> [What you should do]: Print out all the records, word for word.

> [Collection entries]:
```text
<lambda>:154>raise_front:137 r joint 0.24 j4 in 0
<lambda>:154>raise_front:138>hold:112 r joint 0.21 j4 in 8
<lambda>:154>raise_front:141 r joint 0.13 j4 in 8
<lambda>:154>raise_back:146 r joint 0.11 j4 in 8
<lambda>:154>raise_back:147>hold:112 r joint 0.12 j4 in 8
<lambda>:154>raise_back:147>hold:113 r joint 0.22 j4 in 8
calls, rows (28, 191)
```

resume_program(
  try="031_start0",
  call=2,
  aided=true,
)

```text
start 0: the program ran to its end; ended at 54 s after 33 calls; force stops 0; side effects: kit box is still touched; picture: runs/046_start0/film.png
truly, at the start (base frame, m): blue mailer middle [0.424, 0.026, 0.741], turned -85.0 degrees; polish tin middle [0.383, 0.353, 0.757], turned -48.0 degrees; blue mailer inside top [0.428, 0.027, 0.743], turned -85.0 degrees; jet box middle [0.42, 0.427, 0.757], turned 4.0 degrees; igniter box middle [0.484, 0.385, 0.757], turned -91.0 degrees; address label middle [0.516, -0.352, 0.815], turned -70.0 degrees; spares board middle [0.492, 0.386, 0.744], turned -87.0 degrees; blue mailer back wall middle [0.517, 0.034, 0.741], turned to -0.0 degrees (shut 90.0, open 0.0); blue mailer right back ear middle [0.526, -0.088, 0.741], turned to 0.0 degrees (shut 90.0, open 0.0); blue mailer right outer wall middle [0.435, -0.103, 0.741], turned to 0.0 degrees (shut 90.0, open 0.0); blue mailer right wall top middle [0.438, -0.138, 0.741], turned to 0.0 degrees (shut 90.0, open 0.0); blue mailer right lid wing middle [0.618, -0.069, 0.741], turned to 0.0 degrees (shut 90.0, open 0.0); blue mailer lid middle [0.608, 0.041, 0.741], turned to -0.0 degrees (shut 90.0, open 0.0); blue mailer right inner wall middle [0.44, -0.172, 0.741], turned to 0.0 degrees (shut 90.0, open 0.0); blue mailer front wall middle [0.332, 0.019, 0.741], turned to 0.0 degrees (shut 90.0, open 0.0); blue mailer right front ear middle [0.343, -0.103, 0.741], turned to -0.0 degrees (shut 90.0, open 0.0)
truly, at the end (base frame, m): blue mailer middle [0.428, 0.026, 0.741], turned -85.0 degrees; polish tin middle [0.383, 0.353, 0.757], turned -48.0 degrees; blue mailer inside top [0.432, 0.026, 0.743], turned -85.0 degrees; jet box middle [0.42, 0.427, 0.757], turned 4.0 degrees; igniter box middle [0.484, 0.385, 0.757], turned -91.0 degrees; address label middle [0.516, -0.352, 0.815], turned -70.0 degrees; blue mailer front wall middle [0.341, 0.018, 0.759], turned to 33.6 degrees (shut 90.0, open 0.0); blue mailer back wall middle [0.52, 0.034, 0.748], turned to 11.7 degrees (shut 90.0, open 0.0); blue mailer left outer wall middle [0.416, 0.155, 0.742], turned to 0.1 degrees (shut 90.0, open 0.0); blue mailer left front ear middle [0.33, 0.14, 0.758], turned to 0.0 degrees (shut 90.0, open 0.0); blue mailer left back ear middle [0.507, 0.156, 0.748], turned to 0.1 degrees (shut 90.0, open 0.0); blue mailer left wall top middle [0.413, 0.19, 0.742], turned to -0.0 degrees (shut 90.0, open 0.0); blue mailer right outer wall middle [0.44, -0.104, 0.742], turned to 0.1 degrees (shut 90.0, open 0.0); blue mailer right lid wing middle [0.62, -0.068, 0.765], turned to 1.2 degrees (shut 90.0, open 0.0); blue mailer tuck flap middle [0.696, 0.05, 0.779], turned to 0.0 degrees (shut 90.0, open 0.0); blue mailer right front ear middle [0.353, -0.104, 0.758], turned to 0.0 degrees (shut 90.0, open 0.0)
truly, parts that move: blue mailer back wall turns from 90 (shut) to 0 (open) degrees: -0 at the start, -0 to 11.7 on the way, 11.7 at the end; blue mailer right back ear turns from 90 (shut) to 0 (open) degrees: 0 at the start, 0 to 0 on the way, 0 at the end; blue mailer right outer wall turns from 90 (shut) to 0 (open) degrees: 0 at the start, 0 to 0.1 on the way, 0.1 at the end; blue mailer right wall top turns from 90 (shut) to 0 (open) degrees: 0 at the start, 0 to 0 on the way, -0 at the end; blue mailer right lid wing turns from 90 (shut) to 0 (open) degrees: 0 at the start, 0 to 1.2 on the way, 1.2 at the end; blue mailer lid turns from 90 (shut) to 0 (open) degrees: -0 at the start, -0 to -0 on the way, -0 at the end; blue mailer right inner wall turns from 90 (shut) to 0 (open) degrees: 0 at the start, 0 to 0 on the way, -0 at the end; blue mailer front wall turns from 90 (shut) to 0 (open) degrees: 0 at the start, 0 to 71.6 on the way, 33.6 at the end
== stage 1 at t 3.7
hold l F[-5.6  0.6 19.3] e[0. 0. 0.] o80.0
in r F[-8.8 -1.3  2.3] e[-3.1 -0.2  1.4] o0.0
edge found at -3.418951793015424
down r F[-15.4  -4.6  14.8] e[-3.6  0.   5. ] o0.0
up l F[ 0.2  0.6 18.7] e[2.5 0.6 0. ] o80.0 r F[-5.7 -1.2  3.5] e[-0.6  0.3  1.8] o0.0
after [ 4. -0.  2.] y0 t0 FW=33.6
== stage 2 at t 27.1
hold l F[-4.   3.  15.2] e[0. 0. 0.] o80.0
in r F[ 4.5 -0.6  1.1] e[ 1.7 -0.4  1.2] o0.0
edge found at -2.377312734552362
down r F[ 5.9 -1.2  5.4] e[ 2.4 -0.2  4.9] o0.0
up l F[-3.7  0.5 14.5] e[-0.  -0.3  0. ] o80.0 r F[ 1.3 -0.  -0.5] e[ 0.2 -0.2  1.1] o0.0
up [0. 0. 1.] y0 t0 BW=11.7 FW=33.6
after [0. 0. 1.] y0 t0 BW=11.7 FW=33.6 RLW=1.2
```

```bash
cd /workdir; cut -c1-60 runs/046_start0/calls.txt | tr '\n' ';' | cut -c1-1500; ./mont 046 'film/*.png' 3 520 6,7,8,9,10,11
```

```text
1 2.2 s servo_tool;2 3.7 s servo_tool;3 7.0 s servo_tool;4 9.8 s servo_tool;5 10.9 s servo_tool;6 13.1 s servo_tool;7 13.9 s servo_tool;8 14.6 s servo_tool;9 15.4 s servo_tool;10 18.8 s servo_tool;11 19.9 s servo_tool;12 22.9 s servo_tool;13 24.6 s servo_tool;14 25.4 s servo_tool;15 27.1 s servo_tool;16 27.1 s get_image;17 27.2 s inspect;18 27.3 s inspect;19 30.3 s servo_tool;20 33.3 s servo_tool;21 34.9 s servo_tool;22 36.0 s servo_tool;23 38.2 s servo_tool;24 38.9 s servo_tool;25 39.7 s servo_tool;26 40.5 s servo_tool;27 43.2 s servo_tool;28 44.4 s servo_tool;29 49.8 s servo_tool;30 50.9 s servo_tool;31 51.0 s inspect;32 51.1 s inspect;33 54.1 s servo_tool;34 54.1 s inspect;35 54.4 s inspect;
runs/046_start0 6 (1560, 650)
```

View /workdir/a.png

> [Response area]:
```text
<lambda>:154>raise_front:137 r joint 0.24 j4 in 0
<lambda>:154>raise_front:138>hold:112 r joint 0.21 j4 in 8
<lambda>:154>raise_front:141 r joint 0.13 j4 in 8
<lambda>:154>raise_back:146 r joint 0.11 j4 in 8
<lambda>:154>raise_back:147>hold:112 r joint 0.12 j4 in 8
<lambda>:154>raise_back:147>hold:113 r joint 0.22 j4 in 8
calls, rows (28, 191)
```

resume_program(
  try="031_start0",
  call=2,
  aided=true,
)

```text
start 0: the program ran to its end; ended at 54 s after 33 calls; force stops 0; side effects: kit box is still touched; picture: runs/046_start0/film.png
truly, at the start (base frame, m): blue mailer middle [0.424, 0.026, 0.741], turned -85.0 degrees; polish tin middle [0.383, 0.353, 0.757], turned -48.0 degrees; blue mailer inside top [0.428, 0.027, 0.743], turned -85.0 degrees; jet box middle [0.42, 0.427, 0.757], turned 4.0 degrees; igniter box middle [0.484, 0.385, 0.757], turned -91.0 degrees; address label middle [0.516, -0.352, 0.815], turned -70.0 degrees; spares board middle [0.492, 0.386, 0.744], turned -87.0 degrees; blue mailer back wall middle [0.517, 0.034, 0.741], turned to -0.0 degrees (shut 90.0, open 0.0); blue mailer right back ear middle [0.526, -0.088, 0.741], turned to 0.0 degrees (shut 90.0, open 0.0); blue mailer right outer wall middle [0.435, -0.103, 0.741], turned to 0.0 degrees (shut 90.0, open 0.0); blue mailer right wall top middle [0.438, -0.138, 0.741], turned to 0.0 degrees (shut 90.0, open 0.0); blue mailer right lid wing middle [0.618, -0.069, 0.741], turned to 0.0 degrees (shut 90.0, open 0.0); blue mailer lid middle [0.608, 0.041, 0.741], turned to -0.0 degrees (shut 90.0, open 0.0); blue mailer right inner wall middle [0.44, -0.172, 0.741], turned to 0.0 degrees (shut 90.0, open 0.0); blue mailer front wall middle [0.332, 0.019, 0.741], turned to 0.0 degrees (shut 90.0, open 0.0); blue mailer right front ear middle [0.343, -0.103, 0.741], turned to -0.0 degrees (shut 90.0, open 0.0)
truly, at the end (base frame, m): blue mailer middle [0.428, 0.026, 0.741], turned -85.0 degrees; polish tin middle [0.383, 0.353, 0.757], turned -48.0 degrees; blue mailer inside top [0.432, 0.026, 0.743], turned -85.0 degrees; jet box middle [0.42, 0.427, 0.757], turned 4.0 degrees; igniter box middle [0.484, 0.385, 0.757], turned -91.0 degrees; address label middle [0.516, -0.352, 0.815], turned -70.0 degrees; blue mailer front wall middle [0.341, 0.018, 0.759], turned to 33.6 degrees (shut 90.0, open 0.0); blue mailer back wall middle [0.52, 0.034, 0.748], turned to 11.7 degrees (shut 90.0, open 0.0); blue mailer left outer wall middle [0.416, 0.155, 0.742], turned to 0.1 degrees (shut 90.0, open 0.0); blue mailer left front ear middle [0.33, 0.14, 0.758], turned to 0.0 degrees (shut 90.0, open 0.0); blue mailer left back ear middle [0.507, 0.156, 0.748], turned to 0.1 degrees (shut 90.0, open 0.0); blue mailer left wall top middle [0.413, 0.19, 0.742], turned to -0.0 degrees (shut 90.0, open 0.0); blue mailer right outer wall middle [0.44, -0.104, 0.742], turned to 0.1 degrees (shut 90.0, open 0.0); blue mailer right lid wing middle [0.62, -0.068, 0.765], turned to 1.2 degrees (shut 90.0, open 0.0); blue mailer tuck flap middle [0.696, 0.05, 0.779], turned to 0.0 degrees (shut 90.0, open 0.0); blue mailer right front ear middle [0.353, -0.104, 0.758], turned to 0.0 degrees (shut 90.0, open 0.0)
truly, parts that move: blue mailer back wall turns from 90 (shut) to 0 (open) degrees: -0 at the start, -0 to 11.7 on the way, 11.7 at the end; blue mailer right back ear turns from 90 (shut) to 0 (open) degrees: 0 at the start, 0 to 0 on the way, 0 at the end; blue mailer right outer wall turns from 90 (shut) to 0 (open) degrees: 0 at the start, 0 to 0.1 on the way, 0.1 at the end; blue mailer right wall top turns from 90 (shut) to 0 (open) degrees: 0 at the start, 0 to 0 on the way, -0 at the end; blue mailer right lid wing turns from 90 (shut) to 0 (open) degrees: 0 at the start, 0 to 1.2 on the way, 1.2 at the end; blue mailer lid turns from 90 (shut) to 0 (open) degrees: -0 at the start, -0 to -0 on the way, -0 at the end; blue mailer right inner wall turns from 90 (shut) to 0 (open) degrees: 0 at the start, 0 to 0 on the way, -0 at the end; blue mailer front wall turns from 90 (shut) to 0 (open) degrees: 0 at the start, 0 to 71.6 on the way, 33.6 at the end
== stage 1 at t 3.7
hold l F[-5.6  0.6 19.3] e[0. 0. 0.] o80.0
in r F[-8.8 -1.3  2.3] e[-3.1 -0.2  1.4] o0.0
edge found at -3.418951793015424
down r F[-15.4  -4.6  14.8] e[-3.6  0.   5. ] o0.0
up l F[ 0.2  0.6 18.7] e[2.5 0.6 0. ] o80.0 r F[-5.7 -1.2  3.5] e[-0.6  0.3  1.8] o0.0
after [ 4. -0.  2.] y0 t0 FW=33.6
== stage 2 at t 27.1
hold l F[-4.   3.  15.2] e[0. 0. 0.] o80.0
in r F[ 4.5 -0.6  1.1] e[ 1.7 -0.4  1.2] o0.0
edge found at -2.377312734552362
down r F[ 5.9 -1.2  5.4] e[ 2.4 -0.2  4.9] o0.0
up l F[-3.7  0.5 14.5] e[-0.  -0.3  0. ] o80.0 r F[ 1.3 -0.  -0.5] e[ 0.2 -0.2  1.1] o0.0
up [0. 0. 1.] y0 t0 BW=11.7 FW=33.6
after [0. 0. 1.] y0 t0 BW=11.7 FW=33.6 RLW=1.2
```

```bash
cd /workdir; cut -c1-60 runs/046_start0/calls.txt | tr '\n' ';' | cut -c1-1500; ./mont 046 'film/*.png' 3 520 6,7,8,9,10,11
```

```text
1 2.2 s servo_tool;2 3.7 s servo_tool;3 7.0 s servo_tool;4 9.8 s servo_tool;5 10.9 s servo_tool;6 13.1 s servo_tool;7 13.9 s servo_tool;8 14.6 s servo_tool;9 15.4 s servo_tool;10 18.8 s servo_tool;11 19.9 s servo_tool;12 22.9 s servo_tool;13 24.6 s servo_tool;14 25.4 s servo_tool;15 27.1 s servo_tool;16 27.1 s get_image;17 27.2 s inspect;18 27.3 s inspect;19 30.3 s servo_tool;20 33.3 s servo_tool;21 34.9 s servo_tool;22 36.0 s servo_tool;23 38.2 s servo_tool;24 38.9 s servo_tool;25 39.7 s servo_tool;26 40.5 s servo_tool;27 43.2 s servo_tool;28 44.4 s servo_tool;29 49.8 s servo_tool;30 50.9 s servo_tool;31 51.0 s inspect;32 51.1 s inspect;33 54.1 s servo_tool;34 54.1 s inspect;35 54.4 s inspect;
runs/046_start0 6 (1560, 650)
```

View /workdir/a.png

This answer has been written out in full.